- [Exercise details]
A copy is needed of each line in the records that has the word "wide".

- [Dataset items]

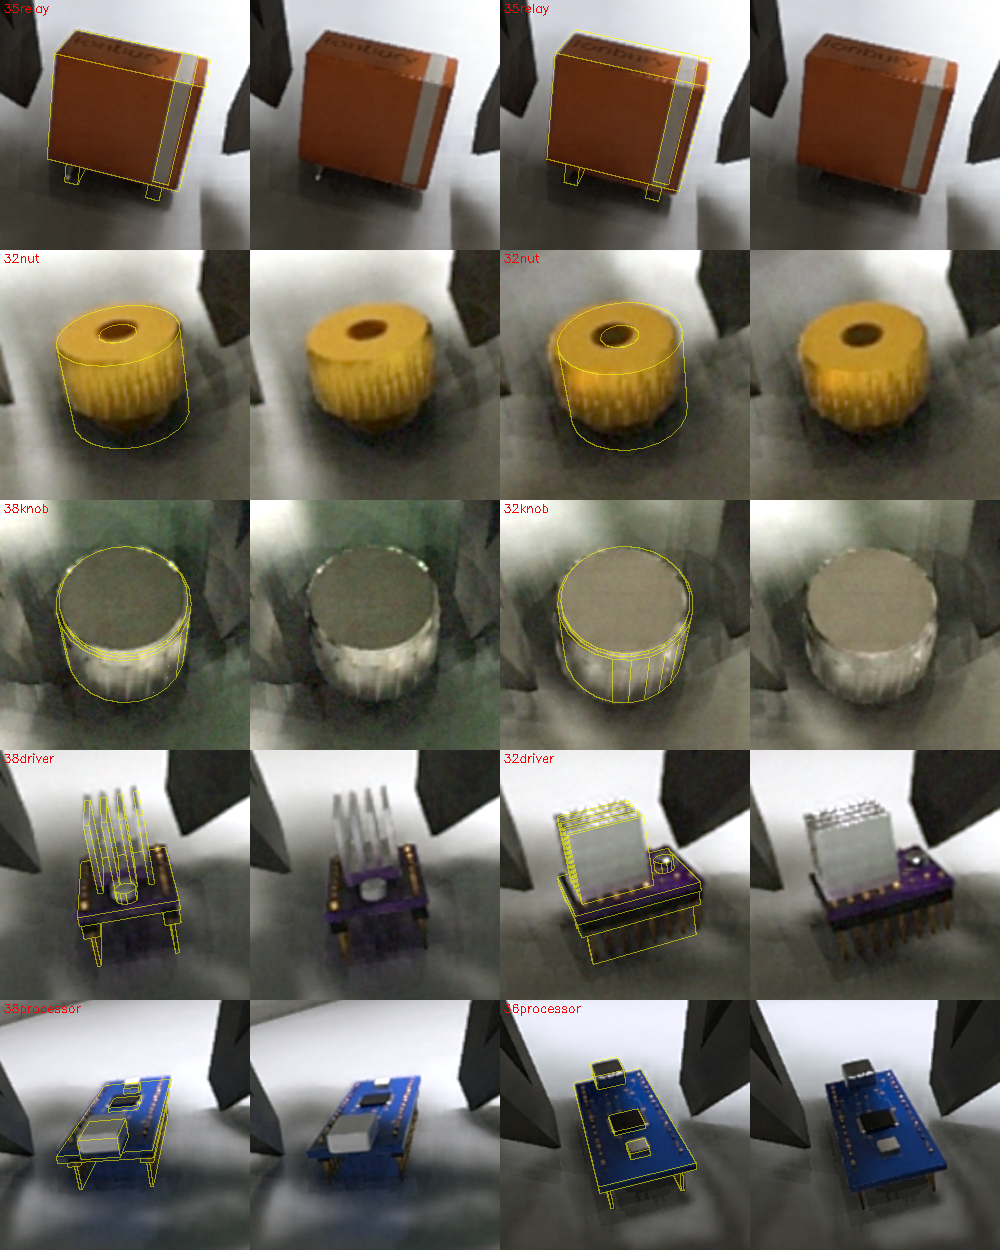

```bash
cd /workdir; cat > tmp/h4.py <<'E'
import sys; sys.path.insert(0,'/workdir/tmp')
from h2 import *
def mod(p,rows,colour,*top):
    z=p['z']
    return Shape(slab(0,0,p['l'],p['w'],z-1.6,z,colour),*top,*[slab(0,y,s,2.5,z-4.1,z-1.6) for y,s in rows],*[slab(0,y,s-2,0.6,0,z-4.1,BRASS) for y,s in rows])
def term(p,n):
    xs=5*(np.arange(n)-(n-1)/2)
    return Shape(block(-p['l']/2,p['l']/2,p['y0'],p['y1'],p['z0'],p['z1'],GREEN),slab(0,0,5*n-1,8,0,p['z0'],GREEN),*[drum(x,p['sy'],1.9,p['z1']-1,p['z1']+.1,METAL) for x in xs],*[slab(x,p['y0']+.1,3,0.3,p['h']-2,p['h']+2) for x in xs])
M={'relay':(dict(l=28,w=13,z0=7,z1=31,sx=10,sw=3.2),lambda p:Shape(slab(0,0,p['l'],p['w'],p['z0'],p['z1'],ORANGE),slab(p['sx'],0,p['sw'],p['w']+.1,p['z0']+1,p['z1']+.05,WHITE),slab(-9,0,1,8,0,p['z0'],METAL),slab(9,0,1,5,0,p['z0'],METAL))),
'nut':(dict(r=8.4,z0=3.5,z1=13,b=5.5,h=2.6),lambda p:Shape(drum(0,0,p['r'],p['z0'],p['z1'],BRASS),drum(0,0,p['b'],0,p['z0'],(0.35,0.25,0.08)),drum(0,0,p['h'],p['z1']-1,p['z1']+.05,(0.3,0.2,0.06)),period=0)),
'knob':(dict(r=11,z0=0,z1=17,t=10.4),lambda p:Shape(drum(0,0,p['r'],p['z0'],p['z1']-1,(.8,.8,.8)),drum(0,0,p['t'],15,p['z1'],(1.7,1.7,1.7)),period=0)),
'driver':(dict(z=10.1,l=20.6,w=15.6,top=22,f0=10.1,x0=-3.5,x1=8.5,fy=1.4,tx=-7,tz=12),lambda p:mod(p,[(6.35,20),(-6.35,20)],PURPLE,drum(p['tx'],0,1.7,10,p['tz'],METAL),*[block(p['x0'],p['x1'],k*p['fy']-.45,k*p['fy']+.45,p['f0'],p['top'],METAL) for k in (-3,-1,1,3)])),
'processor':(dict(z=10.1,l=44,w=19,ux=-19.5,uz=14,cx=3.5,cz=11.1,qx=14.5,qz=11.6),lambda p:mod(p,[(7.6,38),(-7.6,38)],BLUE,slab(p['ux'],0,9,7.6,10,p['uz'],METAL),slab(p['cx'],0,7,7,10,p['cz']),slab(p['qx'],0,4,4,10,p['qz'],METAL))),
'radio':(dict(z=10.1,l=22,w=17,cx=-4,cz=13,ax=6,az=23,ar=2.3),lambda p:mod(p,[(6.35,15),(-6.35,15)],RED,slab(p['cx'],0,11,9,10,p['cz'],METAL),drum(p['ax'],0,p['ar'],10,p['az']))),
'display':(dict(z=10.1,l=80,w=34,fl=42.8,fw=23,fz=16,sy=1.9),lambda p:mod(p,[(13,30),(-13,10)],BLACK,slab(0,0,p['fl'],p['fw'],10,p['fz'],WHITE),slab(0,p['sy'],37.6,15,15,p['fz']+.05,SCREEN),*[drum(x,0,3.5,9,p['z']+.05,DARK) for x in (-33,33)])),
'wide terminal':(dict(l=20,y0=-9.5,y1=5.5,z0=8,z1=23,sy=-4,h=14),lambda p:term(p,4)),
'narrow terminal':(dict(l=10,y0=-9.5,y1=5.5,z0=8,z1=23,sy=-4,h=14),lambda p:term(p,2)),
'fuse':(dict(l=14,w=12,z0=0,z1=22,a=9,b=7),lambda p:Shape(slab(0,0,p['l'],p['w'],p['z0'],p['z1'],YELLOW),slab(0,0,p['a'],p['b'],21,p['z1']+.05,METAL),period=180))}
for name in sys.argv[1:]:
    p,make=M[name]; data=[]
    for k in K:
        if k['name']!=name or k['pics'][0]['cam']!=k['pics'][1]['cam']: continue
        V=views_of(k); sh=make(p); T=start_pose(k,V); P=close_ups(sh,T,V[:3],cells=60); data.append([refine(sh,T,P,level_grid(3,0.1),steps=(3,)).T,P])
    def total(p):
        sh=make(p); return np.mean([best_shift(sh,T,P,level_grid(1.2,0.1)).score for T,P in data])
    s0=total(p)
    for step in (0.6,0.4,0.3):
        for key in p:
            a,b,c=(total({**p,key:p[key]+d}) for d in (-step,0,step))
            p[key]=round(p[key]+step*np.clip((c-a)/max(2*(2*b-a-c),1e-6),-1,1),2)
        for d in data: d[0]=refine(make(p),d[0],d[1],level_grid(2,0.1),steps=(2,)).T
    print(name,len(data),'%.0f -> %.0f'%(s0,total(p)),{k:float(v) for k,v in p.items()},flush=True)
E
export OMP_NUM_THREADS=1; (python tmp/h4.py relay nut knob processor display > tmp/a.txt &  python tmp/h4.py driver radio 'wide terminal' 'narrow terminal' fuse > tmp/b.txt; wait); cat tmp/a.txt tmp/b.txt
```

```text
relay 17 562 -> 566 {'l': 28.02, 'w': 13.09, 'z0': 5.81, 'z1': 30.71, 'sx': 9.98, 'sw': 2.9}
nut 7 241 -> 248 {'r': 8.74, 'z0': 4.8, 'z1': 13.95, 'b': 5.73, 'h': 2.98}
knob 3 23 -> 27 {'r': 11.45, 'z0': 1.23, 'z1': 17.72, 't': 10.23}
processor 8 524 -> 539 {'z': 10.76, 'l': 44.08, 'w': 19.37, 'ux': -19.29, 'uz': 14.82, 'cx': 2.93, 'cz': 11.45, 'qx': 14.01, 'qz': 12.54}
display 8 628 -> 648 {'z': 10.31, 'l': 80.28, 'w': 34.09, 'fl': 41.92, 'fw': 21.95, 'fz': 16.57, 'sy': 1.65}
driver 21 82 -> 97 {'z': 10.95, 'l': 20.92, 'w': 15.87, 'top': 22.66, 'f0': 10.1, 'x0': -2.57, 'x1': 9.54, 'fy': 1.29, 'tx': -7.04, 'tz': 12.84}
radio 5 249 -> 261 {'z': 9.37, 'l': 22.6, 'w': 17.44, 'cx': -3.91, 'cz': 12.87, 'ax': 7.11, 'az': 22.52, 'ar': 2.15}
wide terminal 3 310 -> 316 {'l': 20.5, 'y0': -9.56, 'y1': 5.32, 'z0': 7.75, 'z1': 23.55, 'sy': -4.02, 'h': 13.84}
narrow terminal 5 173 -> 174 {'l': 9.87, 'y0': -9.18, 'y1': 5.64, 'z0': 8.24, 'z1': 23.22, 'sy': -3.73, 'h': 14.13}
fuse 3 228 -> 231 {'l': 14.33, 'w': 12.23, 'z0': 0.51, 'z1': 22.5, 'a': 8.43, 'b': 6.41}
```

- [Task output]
'wide terminal':(dict(l=20,y0=-9.5,y1=5.5,z0=8,z1=23,sy=-4,h=14),lambda p:term(p,4)),
export OMP_NUM_THREADS=1; (python tmp/h4.py relay nut knob processor display > tmp/a.txt &  python tmp/h4.py driver radio 'wide terminal' 'narrow terminal' fuse > tmp/b.txt; wait); cat tmp/a.txt tmp/b.txt
wide terminal 3 310 -> 316 {'l': 20.5, 'y0': -9.56, 'y1': 5.32, 'z0': 7.75, 'z1': 23.55, 'sy': -4.02, 'h': 13.84}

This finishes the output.